Самсончик примял кепку и пошел, не торопясь. Шел, раскачиваясь, припадая на ноги, подражая походке заправских бойцов.

Васька догнал. Захлебнулся:

— Примем?

— При-мем, — спокойно протянул Самсончик и вдруг скомандовал:

— Стой! Остановились.

Шагах в двадцати — пряжинские задевалы: двое босоногих, как и покровские, один даже без шапки, и третий — в лакировках, пиджаке и московке, как большой.

Скидывая с плеч пиджак, оставшись в одной розовой с синим поясом рубахе, нарядный мальчуган закричал нестерпимо звонким, как разбиваемые вдребезги стекла, голосом:

— Пок-ро-о-в! Выхо-ди-и-и! Пряж-ка приш-ла-а-а-а!

Билось в ушах от невыносимого крика, даже обругался Васька, а Самсончик — так же, как розовый, — стеклом дребезжа:

— Поне-ес! Пряж-ка! По-не-е-с!

Выбежал, выставив полусогнутую левую руку и на отлете — правую.

Ждал.

Розовый, бросив на мостовую пиджак и фуражку, кинулся на Самсончика, наклонив в светлых бараньих кудряшках голову.

Схлестнулись. Отскочили.

Словно два волчка, полосатый и розовый, завертелись: один — на бронзово-золотистых, другой — на черно-блещущих ногах.

В коротком взмахе стремительно взлетали руки, хлопали, отбивали одна другую, выстрелами влеплялись в полосатое и розовое тела.

Пловец, шагу не могущий сделать, дрожащий от неописуемо радостного волнения, забравший в рот ворот рубахи, смотрел на еще не виданное по красоте единоборство.

Сжимались непроизвольно кулаки, топтались нетерпеливо ноги, до боли напрягаясь в икрах, и теребился, как удила, скрипящий на зубах ворот рубахи.

А когда розовый клубок отлетел, в розовую развернувшись полосу, всклубивши пыль мостовой, а полосатый Самсончик, выжидая, с рукой на отлете, с грудью, крутой поднявшейся ступенью, — крепко стоял, будто врос в площадь стройными смуглыми ногами, — Пловец, вскрикнув торжествующе: «Понес!» — бросился на двух пряжинских плашкетов, так же, как он минуту назад, нетерпеливо топтавшихся.

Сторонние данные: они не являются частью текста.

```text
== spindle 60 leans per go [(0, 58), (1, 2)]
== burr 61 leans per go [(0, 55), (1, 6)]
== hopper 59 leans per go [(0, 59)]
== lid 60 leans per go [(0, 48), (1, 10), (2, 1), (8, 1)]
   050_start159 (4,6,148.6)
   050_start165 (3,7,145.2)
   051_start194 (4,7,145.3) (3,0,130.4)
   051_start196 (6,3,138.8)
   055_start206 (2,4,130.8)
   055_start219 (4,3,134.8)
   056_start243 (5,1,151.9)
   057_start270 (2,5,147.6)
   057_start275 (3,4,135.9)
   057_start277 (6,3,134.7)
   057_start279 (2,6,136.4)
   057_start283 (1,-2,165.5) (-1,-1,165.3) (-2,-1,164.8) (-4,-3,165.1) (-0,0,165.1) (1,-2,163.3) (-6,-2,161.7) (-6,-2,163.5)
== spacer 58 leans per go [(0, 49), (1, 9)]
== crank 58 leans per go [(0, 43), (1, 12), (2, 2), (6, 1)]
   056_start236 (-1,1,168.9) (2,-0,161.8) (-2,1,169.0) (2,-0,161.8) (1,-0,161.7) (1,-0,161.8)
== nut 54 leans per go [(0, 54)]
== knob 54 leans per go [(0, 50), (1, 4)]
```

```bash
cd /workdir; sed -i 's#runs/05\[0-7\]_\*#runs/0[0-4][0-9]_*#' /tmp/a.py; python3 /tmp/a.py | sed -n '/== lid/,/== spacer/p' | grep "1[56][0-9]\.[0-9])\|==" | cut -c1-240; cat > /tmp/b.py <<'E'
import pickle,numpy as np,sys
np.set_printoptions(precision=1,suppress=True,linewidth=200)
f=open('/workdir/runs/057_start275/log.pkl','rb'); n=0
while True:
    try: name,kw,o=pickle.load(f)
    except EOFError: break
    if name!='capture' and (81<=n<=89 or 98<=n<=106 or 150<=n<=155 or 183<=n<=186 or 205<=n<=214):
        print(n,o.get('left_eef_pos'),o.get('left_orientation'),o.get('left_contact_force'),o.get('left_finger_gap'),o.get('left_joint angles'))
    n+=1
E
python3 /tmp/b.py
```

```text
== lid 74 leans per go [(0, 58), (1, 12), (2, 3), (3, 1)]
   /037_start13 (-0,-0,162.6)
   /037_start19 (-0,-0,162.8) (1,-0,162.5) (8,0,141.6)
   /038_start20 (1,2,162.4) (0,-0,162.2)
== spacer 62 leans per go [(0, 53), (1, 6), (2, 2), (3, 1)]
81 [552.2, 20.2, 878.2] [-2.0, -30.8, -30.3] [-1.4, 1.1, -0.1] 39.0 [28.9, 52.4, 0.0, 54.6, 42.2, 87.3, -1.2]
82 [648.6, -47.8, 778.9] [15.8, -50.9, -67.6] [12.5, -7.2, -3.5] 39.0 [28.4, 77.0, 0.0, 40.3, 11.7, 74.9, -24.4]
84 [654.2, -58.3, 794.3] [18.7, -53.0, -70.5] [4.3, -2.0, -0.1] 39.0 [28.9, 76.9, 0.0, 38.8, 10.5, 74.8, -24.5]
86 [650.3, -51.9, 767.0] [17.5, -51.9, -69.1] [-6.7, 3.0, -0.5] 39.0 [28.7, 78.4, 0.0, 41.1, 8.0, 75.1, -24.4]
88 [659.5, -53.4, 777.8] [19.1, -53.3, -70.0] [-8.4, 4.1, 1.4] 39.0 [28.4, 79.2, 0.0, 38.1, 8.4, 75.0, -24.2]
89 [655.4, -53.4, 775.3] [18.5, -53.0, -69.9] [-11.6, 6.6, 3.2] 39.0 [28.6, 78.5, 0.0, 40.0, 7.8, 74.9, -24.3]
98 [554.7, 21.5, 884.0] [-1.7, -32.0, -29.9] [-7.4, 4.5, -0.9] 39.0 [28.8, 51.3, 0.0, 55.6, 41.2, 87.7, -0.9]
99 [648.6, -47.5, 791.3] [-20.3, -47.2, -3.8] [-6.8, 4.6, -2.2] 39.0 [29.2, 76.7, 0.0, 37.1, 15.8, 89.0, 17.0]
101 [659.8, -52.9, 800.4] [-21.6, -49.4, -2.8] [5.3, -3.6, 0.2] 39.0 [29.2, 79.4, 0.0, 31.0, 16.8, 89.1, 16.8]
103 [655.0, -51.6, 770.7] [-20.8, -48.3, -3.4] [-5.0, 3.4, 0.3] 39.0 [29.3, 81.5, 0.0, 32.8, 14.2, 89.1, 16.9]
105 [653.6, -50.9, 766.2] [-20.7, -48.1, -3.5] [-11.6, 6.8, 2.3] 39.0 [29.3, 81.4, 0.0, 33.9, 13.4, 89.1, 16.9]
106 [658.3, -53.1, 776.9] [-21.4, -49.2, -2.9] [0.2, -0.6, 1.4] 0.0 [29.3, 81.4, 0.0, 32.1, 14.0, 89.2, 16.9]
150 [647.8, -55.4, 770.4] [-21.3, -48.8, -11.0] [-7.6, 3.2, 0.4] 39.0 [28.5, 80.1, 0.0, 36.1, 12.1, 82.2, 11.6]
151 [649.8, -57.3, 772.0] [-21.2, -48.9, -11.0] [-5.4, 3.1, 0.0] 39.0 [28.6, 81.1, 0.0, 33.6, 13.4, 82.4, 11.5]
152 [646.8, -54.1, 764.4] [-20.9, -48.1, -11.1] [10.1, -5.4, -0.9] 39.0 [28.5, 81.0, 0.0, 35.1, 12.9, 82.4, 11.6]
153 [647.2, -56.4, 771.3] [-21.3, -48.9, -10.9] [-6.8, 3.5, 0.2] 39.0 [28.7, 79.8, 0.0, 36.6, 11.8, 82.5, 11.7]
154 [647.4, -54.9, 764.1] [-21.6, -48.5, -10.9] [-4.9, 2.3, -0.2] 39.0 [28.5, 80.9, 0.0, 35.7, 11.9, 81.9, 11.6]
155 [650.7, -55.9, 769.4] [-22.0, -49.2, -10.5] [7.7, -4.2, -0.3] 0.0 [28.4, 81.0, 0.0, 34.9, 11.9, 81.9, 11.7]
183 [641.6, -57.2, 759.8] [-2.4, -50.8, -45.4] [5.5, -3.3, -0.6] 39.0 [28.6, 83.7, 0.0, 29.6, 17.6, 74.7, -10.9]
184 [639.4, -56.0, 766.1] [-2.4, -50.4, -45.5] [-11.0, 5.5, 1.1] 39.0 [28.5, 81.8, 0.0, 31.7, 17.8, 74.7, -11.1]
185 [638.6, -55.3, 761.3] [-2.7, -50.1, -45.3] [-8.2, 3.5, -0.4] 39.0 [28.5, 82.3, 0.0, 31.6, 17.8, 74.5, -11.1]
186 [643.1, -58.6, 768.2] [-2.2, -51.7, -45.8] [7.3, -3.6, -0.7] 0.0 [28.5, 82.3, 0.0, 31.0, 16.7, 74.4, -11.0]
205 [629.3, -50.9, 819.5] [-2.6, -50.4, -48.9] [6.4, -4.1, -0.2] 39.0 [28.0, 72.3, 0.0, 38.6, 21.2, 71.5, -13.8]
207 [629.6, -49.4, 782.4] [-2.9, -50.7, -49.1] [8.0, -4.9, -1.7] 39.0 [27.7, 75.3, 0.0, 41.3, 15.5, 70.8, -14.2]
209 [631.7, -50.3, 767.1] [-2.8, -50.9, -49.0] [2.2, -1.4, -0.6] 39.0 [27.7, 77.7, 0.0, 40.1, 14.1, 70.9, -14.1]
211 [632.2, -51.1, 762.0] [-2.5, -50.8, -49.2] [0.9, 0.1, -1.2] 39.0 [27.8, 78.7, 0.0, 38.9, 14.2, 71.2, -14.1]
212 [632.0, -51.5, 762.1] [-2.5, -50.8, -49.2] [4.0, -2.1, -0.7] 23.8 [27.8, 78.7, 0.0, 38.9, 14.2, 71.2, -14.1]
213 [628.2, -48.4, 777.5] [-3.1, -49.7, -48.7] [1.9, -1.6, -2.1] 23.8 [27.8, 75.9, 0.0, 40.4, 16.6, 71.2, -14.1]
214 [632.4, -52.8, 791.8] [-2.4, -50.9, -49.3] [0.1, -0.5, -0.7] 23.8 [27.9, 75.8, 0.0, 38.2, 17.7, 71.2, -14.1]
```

Увидел на мгновение спокойные, детские на чистом лице глаза и другие — острые, на рябом широконосом лице; потом ощутил тупую боль под горлом, пропали четыре глаза и два лица, а ноги сами скользнули вперед; боль в спине и затылке.

«Сшибли, черти!» — быстро подумалось, а в ушах хлестнуло:

— Пловец! Не качай!

Вскочил. Подбегали Самсончик и нарядный кудряш.

И снова десять рук, проворных и метких, замелькали; десять ног, упругих и быстрых, заклубили пыль площадную.

Но сзади и впереди, почти одновременно, свистки. И почти одновременно зазвенели нестерпимо резко розовый и Самсончик:

— Конча-а-а-ай!

— Пловец, хряй сюда! — отбегая в сторону, крикнул Самсончик.

— Куда? — догнал его Васька.

— Сейчас начнут…

Самсончик дышал порывисто, сплевывал закипавшую в уголках ярких губ белую слюну, вздрагивали ноздри и огоньки в цыганских глазах.

По площади — быстро-быстро — две цепи, одна навстречу другой.

Впереди покрошей — Христос-Гришка, невзрачный, сутулый, близоруко вглядывающийся, качающийся при ходьбе, как и все, а во главе Пряжки — высокий, с шапкою золотистых кудрей, парень.

— Ихний атаман, Шурка-Казак, братишка Баранчика, того, с которым я сейчас хлестался, понял? — скороговоркою горячо задышал Самсончик и тут же в нескольких словах рассказал, как Гришка Казаку нос сломал.

— Один раз Гришка Казаку по сопатке ка-ак даст! Нос — хрясть и посичас на боку.

И добавил веско, будто точку ставя:

— Мо-о-лодчик!

Первыми схлестнулись атаманы.

Звонкие, по всей площади, удары.

Отскочили. Переменились местами, как петухи. Разошлись, покачивая раздвинутыми руками.

«Будто плывут», — подумал Пловец.

Казак упал.

— Ловко! — радостно крикнул, обжигая Ваське ухо, Самсончик. — Ай да Христос! Видел, Пловец, а?

— Мо-о-лодчик, Гришка, — добавил, точку поставил.

Потом — глухой гул, свист; обе партии, сблизившись, стенку образовав каждая, двинулись.

Сошлись. Перемешались. Замелькали руки. Гулко зазвучали удары. И вместе с ударами — свистящими хлыстами по воздуху — бранные слова. С каждым мгновением бойцы оживлялись.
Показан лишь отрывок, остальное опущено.